Нинель Никодимовна нисколько от этого не отчаялась и, легко и музыкально двигаясь, стала определять цветы в хрустальную вазу.
Это сказать можно быстро: поставить цветы в вазу. У Нинель Никодимовны это простое дело превратилось в сложный процесс, в завораживающее зрителя исполнение: белые, точеные руки, подчеркнутые праздничной чернотой платья, осторожно тянулись к празднично сверкающей алмазными гранями вазе, осторожно обнимали ее тонкими, изящными пальцами, снимали с полки, бесшумно ставили на полированный столик, в котором все отражалось слегка затуманенно, как намек, и когда Нинель Никодимовна удалилась на кухню за водой, в полированном отражении продолжало дышать ее присутствие. Потом Нинель Никодимовна возникла у столика снова, с обманчиво-простым, наполненным водой графином в белых руках. Прозрачная, кристально чистая вода потекла из одного граненого сосуда в другой, округло булькала и роптала, взгоняла кверху мелкие и крупные жемчужины воздуха, а заняв сосуд, успокоилась, приняла в себя зеленые стебли с бамбуковыми утолщениями у матовых узких листьев и стала покрывать их крохотными серебряными пузырьками. А точеные, белые руки трогали, поправляя и согласуя, пышные цветочные кроны, и прикосновения их были нежны и томны, любовны и многозначительны, как преддверие ласк.
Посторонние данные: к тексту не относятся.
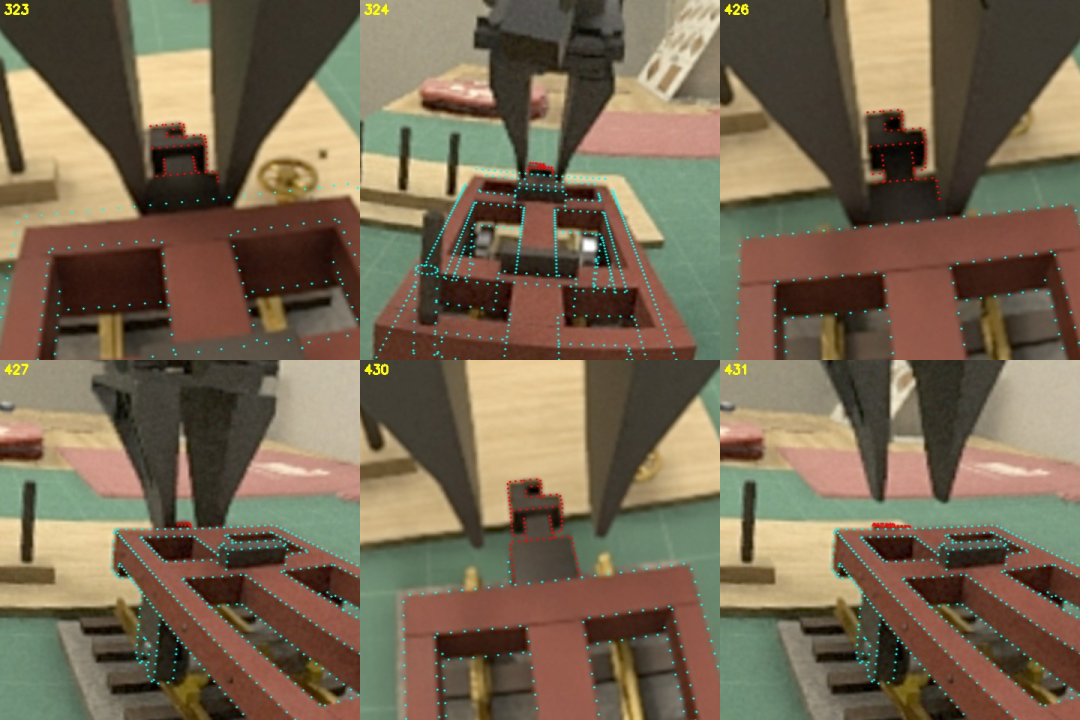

Григорьев не отрываясь смотрел, завороженный доверительной, притягивающей плавностью женщины, и вдруг сказал, что теперь его жизнь определилась. Белые руки замерли.
Да, он знает, что делать. Он должен оправдать свое никчемное существование. И он его оправдает хотя бы и таким образом.
Он неторопливо и отстраненно повествовал о похоронах сестры. О могиле отца. О Валенюке. О тетушке Евдокии Изотовне.
Нинель Никодимовна осторожно сидела в кресле. Белые руки выжидательно покоились на обтянутых черным коленях. Пальцы, впрочем, подрагивали, как скакуны на старте, выслушивая сигнал, по которому можно сжаться в белые крепкие кулачки.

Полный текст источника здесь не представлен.